INIPASTI.COM, GAZA – Konfrontasi antara Hamas dan Israel sekarang memasuki hari kesebelas, karena desas-desus tentang kemungkinan gencatan senjata bergema dengan intensitas yang lebih besar, meskipun Dewan Keamanan PBB tidak dapat mencapai resolusi bersama untuk mengakhiri pertukaran serangan ini. yang terus meninggalkan tetesan kematian warga sipil yang tak henti-hentinya.
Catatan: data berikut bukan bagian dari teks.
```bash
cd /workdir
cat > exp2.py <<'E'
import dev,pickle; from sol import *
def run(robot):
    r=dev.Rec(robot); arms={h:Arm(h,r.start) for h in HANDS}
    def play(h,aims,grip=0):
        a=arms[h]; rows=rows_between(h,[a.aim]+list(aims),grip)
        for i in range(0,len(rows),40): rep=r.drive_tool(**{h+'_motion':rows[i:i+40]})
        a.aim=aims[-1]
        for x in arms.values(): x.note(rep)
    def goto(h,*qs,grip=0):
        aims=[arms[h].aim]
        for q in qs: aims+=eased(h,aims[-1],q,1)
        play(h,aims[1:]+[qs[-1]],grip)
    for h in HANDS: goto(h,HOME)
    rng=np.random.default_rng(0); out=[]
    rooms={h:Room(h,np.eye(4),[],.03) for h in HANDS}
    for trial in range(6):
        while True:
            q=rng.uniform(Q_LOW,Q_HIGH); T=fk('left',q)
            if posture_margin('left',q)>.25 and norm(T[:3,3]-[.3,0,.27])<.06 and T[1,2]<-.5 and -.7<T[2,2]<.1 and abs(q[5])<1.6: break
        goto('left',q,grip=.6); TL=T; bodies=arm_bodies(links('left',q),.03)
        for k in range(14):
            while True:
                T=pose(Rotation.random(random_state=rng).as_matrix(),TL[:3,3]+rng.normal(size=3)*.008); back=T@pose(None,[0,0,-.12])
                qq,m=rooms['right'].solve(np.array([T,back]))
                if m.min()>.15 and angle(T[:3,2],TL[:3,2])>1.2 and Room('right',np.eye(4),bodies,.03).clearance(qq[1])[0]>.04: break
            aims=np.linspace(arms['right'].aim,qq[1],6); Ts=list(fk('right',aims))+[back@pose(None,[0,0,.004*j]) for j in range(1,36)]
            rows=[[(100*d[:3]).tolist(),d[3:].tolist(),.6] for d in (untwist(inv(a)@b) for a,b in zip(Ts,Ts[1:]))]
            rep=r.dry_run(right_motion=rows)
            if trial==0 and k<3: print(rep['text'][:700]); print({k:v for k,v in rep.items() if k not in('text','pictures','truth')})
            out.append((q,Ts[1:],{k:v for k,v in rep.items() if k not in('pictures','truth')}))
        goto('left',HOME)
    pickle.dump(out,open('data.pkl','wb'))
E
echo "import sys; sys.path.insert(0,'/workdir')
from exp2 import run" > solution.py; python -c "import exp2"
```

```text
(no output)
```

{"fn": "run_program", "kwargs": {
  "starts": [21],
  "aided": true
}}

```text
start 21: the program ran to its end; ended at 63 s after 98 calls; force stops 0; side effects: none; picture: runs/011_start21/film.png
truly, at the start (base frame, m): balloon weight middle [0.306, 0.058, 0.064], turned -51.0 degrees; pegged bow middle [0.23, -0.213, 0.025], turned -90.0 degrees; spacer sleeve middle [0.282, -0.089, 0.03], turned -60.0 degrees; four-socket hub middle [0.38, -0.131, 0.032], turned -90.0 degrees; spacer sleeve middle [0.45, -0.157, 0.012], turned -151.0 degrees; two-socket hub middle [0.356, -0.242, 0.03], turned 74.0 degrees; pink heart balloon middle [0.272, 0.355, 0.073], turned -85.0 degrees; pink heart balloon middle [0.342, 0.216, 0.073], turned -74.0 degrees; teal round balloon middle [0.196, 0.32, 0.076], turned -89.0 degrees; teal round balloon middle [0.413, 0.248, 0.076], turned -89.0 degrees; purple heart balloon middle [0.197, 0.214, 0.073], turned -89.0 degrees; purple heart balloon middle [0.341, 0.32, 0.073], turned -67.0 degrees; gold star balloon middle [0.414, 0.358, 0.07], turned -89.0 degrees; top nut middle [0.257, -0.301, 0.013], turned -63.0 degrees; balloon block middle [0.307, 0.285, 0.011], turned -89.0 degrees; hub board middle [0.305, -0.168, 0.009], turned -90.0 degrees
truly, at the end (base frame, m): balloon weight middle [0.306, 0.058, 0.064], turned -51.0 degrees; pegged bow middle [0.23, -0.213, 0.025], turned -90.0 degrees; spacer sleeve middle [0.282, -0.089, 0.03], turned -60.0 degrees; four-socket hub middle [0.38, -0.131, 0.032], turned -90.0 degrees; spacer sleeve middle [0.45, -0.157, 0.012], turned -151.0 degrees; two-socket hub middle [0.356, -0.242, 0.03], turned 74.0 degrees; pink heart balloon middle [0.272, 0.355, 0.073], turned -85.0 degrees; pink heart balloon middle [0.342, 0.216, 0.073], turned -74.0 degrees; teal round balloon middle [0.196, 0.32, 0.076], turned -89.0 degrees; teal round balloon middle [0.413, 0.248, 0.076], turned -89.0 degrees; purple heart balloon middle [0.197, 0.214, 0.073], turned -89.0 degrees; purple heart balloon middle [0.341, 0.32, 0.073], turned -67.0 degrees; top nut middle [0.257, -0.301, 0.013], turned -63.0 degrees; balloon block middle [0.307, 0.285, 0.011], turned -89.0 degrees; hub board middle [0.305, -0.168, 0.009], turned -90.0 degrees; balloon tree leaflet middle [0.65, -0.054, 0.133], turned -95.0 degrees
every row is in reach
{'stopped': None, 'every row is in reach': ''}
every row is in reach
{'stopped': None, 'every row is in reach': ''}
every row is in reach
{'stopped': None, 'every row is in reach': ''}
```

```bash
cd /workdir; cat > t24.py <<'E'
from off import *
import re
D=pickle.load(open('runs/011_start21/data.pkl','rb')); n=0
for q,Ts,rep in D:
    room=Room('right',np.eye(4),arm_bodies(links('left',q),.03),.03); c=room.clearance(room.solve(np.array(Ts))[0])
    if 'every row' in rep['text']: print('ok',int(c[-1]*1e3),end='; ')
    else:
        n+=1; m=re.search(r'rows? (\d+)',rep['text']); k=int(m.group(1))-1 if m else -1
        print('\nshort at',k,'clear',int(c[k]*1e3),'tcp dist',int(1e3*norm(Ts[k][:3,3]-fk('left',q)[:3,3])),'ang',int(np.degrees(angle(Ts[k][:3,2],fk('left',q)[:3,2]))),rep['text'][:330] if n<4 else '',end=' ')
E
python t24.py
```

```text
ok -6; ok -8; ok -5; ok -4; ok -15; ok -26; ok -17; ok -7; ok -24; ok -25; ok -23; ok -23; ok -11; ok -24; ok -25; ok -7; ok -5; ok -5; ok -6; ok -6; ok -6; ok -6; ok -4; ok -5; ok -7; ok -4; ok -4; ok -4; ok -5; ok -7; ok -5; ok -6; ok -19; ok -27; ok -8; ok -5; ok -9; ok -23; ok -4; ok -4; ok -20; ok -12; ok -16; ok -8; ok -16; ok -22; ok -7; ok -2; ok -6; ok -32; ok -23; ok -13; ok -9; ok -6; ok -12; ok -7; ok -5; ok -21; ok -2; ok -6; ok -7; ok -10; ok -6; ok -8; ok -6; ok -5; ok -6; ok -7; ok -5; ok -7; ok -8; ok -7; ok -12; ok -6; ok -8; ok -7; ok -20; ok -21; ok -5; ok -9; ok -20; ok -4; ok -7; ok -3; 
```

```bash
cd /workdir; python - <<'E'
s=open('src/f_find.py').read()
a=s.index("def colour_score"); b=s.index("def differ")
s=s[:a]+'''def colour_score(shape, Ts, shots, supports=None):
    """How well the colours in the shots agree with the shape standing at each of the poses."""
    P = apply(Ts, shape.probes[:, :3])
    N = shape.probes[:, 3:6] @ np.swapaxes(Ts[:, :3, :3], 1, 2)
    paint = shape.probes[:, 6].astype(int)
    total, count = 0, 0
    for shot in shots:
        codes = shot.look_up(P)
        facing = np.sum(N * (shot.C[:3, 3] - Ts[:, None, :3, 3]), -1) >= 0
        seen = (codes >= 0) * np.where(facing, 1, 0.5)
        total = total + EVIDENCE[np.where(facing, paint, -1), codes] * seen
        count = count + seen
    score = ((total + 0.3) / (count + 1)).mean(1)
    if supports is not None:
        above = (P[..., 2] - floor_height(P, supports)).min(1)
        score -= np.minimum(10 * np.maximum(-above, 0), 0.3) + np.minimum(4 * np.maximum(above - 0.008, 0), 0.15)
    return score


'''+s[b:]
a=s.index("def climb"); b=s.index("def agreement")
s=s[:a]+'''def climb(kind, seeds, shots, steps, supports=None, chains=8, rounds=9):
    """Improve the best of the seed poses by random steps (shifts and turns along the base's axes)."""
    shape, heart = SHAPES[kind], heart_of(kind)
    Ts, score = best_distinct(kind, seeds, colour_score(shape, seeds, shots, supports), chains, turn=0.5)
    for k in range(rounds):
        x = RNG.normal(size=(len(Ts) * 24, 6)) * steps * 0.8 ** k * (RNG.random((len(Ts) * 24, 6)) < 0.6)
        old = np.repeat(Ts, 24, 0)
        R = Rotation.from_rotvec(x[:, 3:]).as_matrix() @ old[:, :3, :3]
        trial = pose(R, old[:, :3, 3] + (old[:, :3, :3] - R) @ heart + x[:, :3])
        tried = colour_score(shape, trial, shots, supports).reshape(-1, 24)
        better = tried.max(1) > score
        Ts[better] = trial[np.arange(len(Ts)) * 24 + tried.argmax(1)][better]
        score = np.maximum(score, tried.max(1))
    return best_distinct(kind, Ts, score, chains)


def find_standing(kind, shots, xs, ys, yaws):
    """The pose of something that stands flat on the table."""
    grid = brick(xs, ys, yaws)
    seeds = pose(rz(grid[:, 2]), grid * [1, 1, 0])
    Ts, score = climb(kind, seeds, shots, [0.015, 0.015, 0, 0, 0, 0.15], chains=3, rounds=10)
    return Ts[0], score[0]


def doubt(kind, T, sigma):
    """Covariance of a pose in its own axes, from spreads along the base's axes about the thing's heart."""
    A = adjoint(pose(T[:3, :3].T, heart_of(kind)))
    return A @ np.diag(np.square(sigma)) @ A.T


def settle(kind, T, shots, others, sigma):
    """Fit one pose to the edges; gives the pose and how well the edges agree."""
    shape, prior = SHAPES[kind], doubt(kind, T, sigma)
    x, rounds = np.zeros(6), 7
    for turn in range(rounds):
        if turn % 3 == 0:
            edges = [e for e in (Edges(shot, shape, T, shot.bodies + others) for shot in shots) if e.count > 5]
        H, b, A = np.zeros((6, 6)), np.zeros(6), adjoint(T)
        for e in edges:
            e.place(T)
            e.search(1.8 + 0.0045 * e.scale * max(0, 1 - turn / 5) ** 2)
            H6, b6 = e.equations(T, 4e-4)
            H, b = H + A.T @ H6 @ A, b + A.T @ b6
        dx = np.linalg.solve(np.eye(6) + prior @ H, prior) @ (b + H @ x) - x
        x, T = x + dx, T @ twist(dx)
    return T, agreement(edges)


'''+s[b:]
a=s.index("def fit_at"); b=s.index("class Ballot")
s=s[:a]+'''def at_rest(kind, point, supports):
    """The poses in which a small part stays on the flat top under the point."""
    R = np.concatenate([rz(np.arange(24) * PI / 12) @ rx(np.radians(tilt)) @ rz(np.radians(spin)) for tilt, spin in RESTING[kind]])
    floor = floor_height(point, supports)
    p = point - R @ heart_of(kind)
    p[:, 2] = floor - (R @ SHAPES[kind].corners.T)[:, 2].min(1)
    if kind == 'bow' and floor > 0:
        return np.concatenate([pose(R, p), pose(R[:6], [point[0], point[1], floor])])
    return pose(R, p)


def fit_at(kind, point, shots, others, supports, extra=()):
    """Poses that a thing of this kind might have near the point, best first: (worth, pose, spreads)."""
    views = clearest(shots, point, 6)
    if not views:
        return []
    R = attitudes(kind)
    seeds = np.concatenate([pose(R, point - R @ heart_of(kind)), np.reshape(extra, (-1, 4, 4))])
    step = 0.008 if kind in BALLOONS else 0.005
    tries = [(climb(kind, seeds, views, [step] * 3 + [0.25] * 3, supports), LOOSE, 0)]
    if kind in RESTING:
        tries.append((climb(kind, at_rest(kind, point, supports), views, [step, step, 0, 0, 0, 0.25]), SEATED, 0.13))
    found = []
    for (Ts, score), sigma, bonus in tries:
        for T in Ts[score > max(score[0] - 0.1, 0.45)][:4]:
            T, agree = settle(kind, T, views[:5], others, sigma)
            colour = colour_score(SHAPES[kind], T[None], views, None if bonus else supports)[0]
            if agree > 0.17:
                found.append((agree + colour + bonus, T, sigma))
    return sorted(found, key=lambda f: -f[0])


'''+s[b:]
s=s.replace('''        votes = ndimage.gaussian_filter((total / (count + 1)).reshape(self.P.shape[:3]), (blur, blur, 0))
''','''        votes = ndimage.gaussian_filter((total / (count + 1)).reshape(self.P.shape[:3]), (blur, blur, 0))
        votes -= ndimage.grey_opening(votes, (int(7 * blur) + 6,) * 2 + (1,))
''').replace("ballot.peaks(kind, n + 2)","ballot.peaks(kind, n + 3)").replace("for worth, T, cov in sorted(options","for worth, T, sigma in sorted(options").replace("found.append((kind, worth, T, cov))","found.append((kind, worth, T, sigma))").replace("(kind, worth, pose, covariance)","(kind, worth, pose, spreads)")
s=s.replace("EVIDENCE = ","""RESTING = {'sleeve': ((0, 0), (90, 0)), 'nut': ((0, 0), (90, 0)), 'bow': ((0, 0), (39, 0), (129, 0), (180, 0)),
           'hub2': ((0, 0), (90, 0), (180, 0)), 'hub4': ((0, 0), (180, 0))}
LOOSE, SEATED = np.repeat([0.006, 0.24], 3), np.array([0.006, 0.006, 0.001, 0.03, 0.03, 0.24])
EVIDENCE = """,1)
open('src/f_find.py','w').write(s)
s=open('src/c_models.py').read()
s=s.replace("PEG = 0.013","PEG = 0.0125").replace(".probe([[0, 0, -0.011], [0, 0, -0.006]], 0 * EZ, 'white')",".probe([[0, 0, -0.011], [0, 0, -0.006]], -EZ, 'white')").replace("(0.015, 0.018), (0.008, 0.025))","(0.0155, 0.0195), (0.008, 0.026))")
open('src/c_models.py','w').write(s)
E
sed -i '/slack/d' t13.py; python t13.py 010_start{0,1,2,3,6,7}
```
Selama beberapa hari terakhir ini, Tentara Israel telah melakukan berbagai serangan udara di Jalur Gaza yang menewaskan sedikitnya enam warga sipil. Selama operasi, rumah dan apartemen diserang, serta situs militer milik Hamas dan Jihad Islam. Sejak permusuhan dimulai pada 10 Mei, 230 warga Palestina telah kehilangan nyawa, termasuk 65 anak, dan lebih dari 1.710 lainnya telah terluka. Sementara itu, Israel melaporkan 12 kematian, termasuk anak di bawah umur.
Meskipun banyak kecaman oleh komunitas internasional dan permintaan terus menerus untuk penghentian permusuhan, Perdana Menteri Israel Benjamin Netanyahu mengumumkan bahwa dia tidak akan menghentikan serangannya sampai dia mencapai tujuan yang ditetapkan di Gaza. Dalam pertemuan dengan puluhan duta besar asing, Netanyahu menegaskan bahwa “kami berusaha memaksimalkan operasi untuk memulihkan ketenangan dan periode tenang yang bisa dimenangkan Israel .” Ada dua cara untuk melakukannya: menaklukkan (Gaza), dan itu selalu kemungkinan, atau untuk dapat menghalangi mereka “, dan menurut Netanyahu sendiri mereka telah memilih untuk” pencegahan yang kuat “.
Pernyataan Perdana Menteri Israel memperjelas bahwa semua upaya diplomatik, dari mana pun asalnya, tidak akan berguna sampai operasi melawan Hamas dan Jihad Islam dihentikan dari Tel Aviv. Presiden Amerika Serikat, Joe Biden, telah ditarik ke dalam konflik yang ingin dia letakkan di latar belakang, setidaknya, selama bulan-bulan pertama mandatnya. Tetapi meningkatnya kekerasan dalam bentrokan itu membuat Amerika Serikat, sebagai sekutu utama negara Ibrani itu, harus memposisikan diri.
Pada awalnya, Biden menunjukkan dukungan “tanpa batas” untuk Israel dan membela hak Negara Yahudi untuk mempertahankan diri dari ancaman eksternal, yang telah menyebabkan negara Amerika Utara memblokir empat resolusi bersama Dewan Keamanan PBB, yang terakhir disponsori oleh Prancis dengan dukungan Mesir dan Yordania. Amerika Serikat membenarkan blokade tersebut dengan alasan bahwa pernyataan tersebut dapat mempengaruhi upaya diplomasi yang dilakukan secara paralel.
Presiden AS telah kembali menghubungi perdana menteri Israel untuk mendukung “de-eskalasi”, sementara sumber keamanan Mesir mengklaim bahwa para pihak pada prinsipnya telah menyetujui gencatan senjata, tetapi rinciannya harus diselesaikan. Upaya diplomatik untuk mencapai kesepakatan sesegera mungkin tampaknya tidak berhenti, Menteri Luar Negeri Jerman, Heiko Maas, telah melakukan perjalanan ke Israel di mana ia berencana untuk bertemu dengan mitranya dari Israel, Gaby Ashkenazi, serta dengan kepala Pertahanan, Beny. Gantz, dan presiden negara itu, Reuven Rivlin. Di pihak Palestina, dia akan mengadakan pertemuan dengan Perdana Menteri Palestina, Mohamed Shtayed.
Tampaknya mediasi internasional akhirnya membuahkan hasil, setelah 11 hari konflik, dan penghentian permusuhan semakin dekat. Seorang pejabat senior dalam gerakan Islam Hamas, Musa Abu Marzuq, menegaskan bahwa dia mengharapkan gencatan senjata dengan Israel akan terjadi “dalam satu atau dua hari.”
Marzuq, selama wawancara dengan Al Mayadeen, menunjukkan bahwa “gencatan senjata terkait dengan Jalur Gaza dan tidak termasuk tempat-tempat konfrontasi di Tepi Barat dan pedalaman.” Dia juga mencatat bahwa “upaya berkelanjutan sehubungan dengan gencatan senjata akan berhasil”, tetapi menekankan bahwa “percakapan sekarang hanya mengacu pada gencatan senjata, tanpa menghentikan bentuk perlawanan lainnya.”